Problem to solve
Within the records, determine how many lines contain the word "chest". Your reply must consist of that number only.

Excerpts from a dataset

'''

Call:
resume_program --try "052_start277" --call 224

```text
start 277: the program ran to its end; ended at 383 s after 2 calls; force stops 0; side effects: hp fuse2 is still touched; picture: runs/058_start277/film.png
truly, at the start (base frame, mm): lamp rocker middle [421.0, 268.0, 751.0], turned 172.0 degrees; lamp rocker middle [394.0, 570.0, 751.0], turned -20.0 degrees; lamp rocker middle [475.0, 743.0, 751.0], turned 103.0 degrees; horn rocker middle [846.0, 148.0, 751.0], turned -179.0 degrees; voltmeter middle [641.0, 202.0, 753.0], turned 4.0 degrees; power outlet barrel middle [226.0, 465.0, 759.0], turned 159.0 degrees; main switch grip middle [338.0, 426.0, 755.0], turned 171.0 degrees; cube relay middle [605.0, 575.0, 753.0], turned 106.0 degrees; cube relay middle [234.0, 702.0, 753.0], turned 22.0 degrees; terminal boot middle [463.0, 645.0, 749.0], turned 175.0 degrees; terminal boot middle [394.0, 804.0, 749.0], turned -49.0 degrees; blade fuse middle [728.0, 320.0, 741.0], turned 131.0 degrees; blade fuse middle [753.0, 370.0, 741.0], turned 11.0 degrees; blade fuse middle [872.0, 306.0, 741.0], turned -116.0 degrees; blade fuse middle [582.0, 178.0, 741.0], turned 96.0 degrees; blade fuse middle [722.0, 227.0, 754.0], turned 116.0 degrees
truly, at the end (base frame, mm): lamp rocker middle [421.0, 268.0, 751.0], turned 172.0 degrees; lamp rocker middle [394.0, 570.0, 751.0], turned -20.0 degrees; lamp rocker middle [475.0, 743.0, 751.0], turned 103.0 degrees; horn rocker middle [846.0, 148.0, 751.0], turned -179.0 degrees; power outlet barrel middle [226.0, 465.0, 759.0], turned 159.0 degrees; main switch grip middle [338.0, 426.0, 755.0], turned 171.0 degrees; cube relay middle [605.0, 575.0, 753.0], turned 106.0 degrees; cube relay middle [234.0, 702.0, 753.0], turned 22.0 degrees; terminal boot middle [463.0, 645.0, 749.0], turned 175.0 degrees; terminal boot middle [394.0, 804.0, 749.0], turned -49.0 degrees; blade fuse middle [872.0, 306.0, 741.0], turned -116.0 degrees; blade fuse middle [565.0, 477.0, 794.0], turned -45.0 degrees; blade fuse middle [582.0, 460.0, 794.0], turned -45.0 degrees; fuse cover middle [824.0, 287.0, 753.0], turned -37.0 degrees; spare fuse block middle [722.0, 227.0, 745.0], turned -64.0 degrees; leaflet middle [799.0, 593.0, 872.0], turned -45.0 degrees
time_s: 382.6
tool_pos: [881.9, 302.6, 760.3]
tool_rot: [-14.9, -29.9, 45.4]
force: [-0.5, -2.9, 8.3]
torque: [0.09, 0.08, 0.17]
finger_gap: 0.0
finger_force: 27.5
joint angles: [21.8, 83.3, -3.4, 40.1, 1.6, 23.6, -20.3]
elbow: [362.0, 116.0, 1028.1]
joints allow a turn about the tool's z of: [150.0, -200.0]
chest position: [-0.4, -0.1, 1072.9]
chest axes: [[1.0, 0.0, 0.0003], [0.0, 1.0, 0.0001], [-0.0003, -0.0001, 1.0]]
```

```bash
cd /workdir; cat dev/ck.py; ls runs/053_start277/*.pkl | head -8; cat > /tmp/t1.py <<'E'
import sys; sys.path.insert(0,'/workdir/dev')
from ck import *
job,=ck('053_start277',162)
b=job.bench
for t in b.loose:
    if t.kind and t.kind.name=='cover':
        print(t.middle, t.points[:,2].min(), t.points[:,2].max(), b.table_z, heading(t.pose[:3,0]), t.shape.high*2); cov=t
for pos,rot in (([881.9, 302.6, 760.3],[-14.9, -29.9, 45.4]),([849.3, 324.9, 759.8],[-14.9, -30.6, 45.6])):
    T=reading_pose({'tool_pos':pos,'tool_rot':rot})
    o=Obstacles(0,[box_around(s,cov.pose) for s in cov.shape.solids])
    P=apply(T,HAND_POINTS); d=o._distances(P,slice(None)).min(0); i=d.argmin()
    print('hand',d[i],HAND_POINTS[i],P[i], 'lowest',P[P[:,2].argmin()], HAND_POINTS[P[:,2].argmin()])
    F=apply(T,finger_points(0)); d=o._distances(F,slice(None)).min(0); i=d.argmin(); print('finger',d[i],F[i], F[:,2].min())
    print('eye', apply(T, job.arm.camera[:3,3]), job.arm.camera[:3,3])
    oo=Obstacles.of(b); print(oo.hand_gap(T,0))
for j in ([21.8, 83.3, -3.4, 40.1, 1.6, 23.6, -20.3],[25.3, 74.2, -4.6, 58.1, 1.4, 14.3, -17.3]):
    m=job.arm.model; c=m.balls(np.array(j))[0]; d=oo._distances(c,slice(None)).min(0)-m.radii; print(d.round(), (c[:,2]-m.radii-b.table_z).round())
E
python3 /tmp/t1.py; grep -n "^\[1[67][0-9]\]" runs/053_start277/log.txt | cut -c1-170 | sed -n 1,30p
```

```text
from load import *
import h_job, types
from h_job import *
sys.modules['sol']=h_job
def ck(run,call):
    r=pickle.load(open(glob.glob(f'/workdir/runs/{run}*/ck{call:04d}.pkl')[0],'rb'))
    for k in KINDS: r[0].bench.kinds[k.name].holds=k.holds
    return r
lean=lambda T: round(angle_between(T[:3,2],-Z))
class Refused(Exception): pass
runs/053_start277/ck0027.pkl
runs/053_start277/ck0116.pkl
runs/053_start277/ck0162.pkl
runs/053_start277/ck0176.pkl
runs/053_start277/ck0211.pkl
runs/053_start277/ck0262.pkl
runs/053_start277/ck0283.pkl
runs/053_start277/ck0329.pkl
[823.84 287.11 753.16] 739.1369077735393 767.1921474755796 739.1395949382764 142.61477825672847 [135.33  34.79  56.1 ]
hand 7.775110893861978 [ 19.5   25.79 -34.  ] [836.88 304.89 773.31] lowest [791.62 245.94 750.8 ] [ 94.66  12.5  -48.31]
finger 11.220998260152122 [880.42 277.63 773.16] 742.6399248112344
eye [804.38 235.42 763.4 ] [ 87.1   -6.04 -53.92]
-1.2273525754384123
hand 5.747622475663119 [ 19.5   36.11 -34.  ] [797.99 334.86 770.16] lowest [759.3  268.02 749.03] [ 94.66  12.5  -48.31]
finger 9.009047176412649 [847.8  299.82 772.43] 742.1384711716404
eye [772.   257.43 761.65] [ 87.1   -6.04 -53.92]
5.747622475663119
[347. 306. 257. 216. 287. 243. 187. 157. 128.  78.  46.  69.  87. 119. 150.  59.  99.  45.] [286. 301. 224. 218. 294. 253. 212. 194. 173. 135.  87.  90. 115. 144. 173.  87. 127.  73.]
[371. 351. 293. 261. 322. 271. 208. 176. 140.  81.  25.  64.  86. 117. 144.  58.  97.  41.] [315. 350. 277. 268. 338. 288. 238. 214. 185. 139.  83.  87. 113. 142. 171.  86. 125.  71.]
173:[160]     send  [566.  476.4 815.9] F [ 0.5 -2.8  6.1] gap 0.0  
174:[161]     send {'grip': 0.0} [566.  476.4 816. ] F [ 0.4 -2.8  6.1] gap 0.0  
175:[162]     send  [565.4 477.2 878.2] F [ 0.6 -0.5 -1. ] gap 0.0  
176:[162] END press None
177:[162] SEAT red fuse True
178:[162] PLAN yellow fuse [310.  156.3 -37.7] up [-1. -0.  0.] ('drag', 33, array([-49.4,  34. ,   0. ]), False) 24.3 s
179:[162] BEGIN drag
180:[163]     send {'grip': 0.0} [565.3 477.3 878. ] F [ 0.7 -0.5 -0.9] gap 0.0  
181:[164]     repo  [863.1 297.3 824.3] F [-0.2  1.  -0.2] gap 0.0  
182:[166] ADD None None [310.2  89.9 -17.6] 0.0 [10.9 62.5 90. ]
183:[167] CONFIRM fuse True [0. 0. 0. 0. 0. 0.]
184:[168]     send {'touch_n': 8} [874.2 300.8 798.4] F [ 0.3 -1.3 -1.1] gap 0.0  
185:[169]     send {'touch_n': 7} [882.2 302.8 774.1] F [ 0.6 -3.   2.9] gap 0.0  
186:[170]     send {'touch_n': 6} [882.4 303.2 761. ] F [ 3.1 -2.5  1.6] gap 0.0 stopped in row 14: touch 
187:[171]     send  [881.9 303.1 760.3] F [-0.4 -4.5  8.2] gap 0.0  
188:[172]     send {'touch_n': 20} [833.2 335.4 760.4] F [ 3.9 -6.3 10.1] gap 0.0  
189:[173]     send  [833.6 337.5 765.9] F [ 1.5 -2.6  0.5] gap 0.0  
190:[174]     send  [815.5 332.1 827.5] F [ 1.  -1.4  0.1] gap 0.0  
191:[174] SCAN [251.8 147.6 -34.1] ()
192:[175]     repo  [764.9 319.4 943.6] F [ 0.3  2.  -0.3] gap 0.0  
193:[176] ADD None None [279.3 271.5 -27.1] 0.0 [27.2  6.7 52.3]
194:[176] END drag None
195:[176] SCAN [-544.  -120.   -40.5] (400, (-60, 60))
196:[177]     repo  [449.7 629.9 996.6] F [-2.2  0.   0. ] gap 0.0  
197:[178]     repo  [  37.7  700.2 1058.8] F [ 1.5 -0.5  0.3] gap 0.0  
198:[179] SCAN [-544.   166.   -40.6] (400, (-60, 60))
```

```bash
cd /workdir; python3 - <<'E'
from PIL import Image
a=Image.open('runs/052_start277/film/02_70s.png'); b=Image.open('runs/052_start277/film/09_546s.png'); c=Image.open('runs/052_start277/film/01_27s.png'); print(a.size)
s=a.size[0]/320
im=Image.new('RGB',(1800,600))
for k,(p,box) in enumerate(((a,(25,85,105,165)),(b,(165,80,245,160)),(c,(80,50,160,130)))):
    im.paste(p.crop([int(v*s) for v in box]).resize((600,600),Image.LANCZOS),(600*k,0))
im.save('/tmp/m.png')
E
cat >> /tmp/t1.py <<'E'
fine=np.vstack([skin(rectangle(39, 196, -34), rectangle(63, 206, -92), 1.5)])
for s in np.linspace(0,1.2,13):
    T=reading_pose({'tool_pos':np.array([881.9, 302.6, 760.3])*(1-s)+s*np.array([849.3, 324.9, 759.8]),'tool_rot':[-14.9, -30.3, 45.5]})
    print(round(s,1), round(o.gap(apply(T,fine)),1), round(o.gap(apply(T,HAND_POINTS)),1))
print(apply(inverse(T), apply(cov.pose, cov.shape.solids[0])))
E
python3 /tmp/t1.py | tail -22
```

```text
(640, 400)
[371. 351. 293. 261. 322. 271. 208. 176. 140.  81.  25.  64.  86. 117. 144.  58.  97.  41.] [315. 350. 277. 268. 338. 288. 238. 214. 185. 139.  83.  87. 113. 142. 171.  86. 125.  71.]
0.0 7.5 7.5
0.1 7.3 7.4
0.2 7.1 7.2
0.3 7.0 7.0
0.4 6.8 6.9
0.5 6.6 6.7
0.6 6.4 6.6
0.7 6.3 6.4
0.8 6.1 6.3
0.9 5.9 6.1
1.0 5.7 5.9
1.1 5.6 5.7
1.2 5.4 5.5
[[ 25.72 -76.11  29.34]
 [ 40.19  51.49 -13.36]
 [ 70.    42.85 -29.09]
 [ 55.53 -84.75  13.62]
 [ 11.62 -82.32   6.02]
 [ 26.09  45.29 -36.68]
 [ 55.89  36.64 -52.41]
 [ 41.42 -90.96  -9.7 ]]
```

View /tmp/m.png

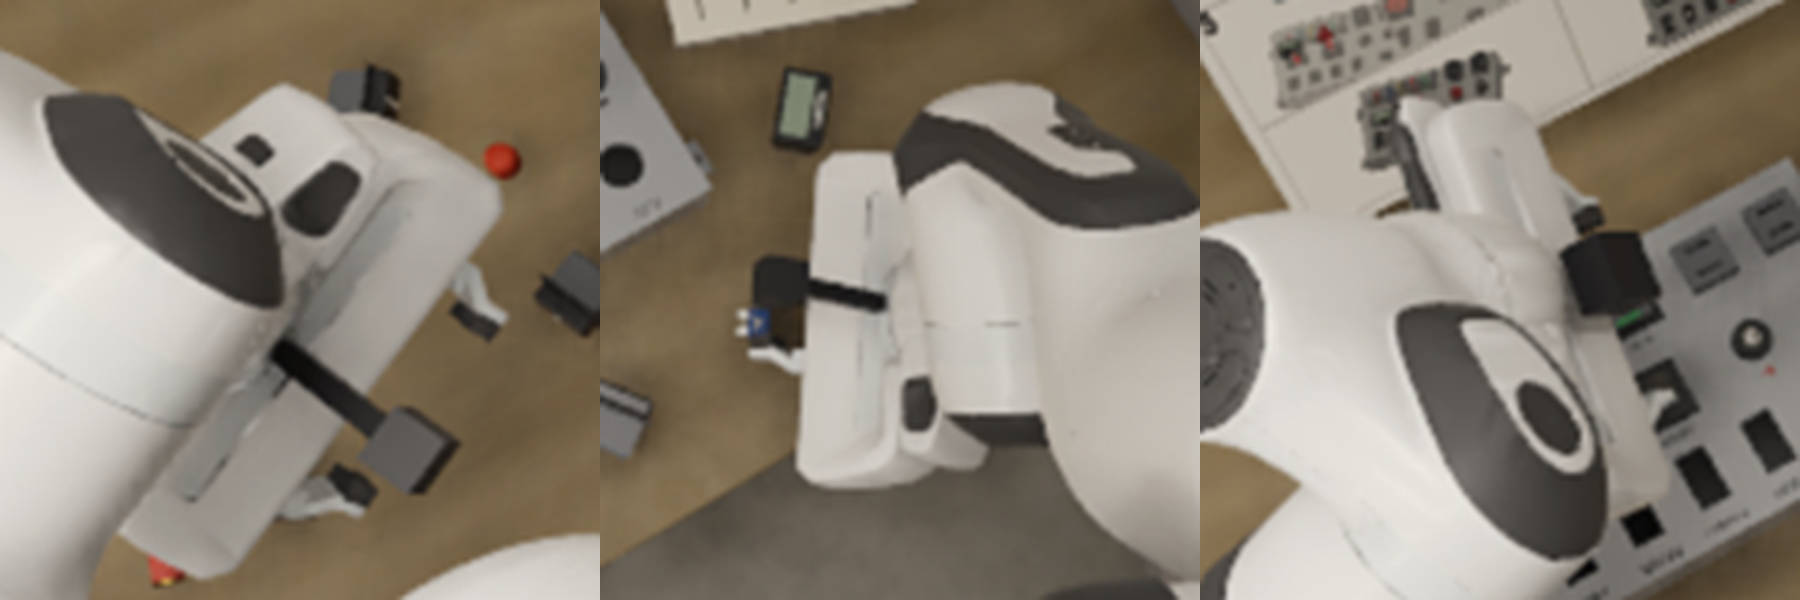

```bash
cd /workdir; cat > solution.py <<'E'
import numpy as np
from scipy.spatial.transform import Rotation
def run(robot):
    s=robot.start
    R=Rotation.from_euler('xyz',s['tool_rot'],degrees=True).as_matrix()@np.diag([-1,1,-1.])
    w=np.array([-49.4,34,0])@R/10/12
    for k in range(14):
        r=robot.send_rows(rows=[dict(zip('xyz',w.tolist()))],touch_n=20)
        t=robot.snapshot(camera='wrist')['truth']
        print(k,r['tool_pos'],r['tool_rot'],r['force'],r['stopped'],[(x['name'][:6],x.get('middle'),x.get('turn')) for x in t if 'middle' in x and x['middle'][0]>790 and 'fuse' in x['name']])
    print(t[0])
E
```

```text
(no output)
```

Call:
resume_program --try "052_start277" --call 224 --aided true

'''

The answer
2